Abstract

This work proposes a multiscale numerical method that can be used to study the static, dynamic and buckling behavior of functionally graded (FG) beams reinforced with graphene platelets (GPLs), whose random gradation is achieved through tailoring the internal porosity and GPLs reinforcement, either along the transverse or the longitudinal direction. The multiscale numerical method consists of microscale homogenization and structural analysis: micromechanics homogenization methods are introduced to predict the elastic moduli of nanocomposite layers with finite thickness along the transverse direction; Explicitly-expressed composite finite elements are then developed through the proposed variational principle and Hamilton principle. In the meantime, the corresponding governing equations are derived for FG beams with Timoshenko theory. On this basis, the static bending deflection, fundamental frequency and critical buckling load of the FG beams are obtained through the proposed FG finite elements. The effectiveness and accuracy of the proposed method are verified against the numerical results in the existing literature and experimental results in 3D printing with good agreement.
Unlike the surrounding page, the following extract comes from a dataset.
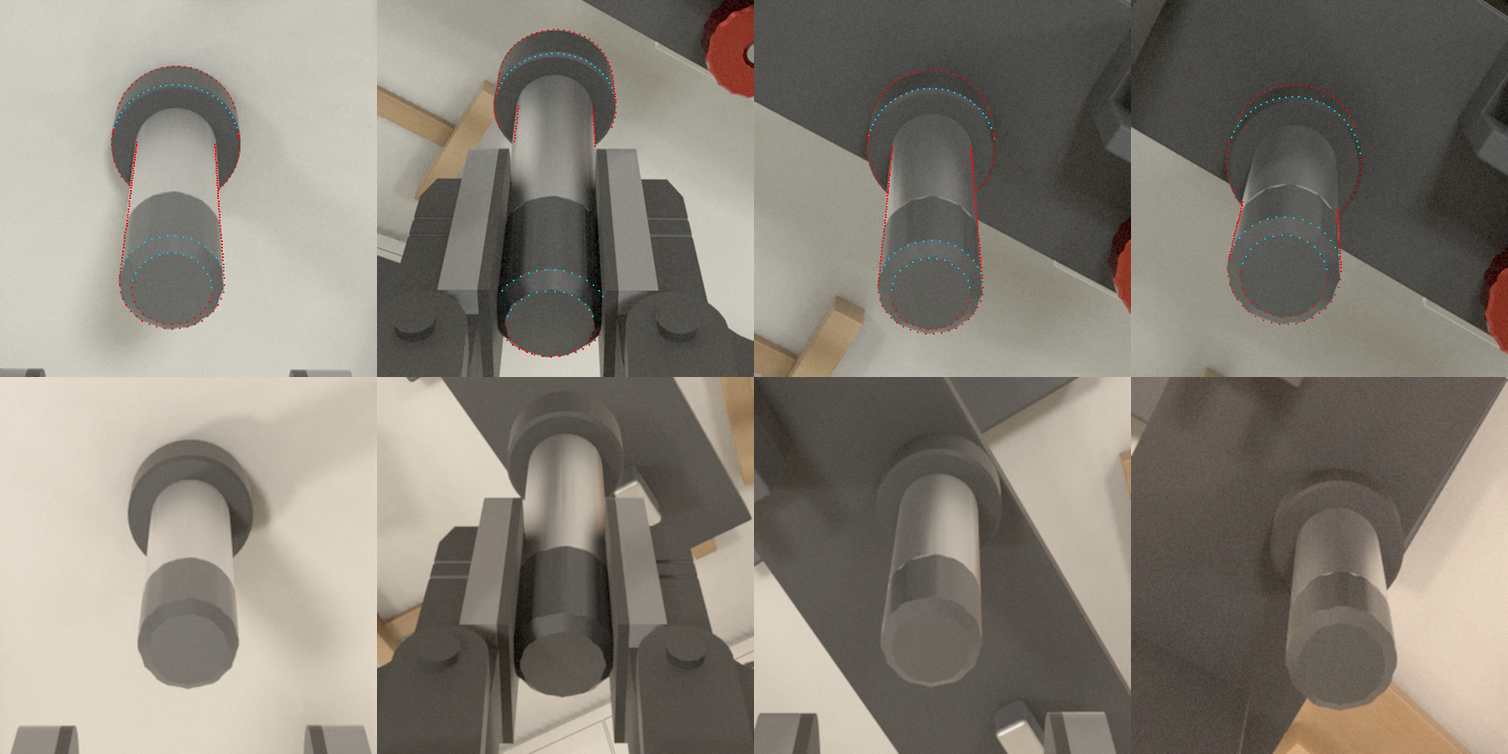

Based on the credence of the present method, the effects of boundary conditions, gradient distributions of GPLs and pores, microscopic parameters of GPLs and structural geometric dimension on the static and dynamic performance of the FG beams are systematically analyzed, where the bi-directional gradient distribution pattern corresponding to the GPLs along the thickness direction and the pore along the axial direction demonstrates the best improvement of both bending and dynamic performance.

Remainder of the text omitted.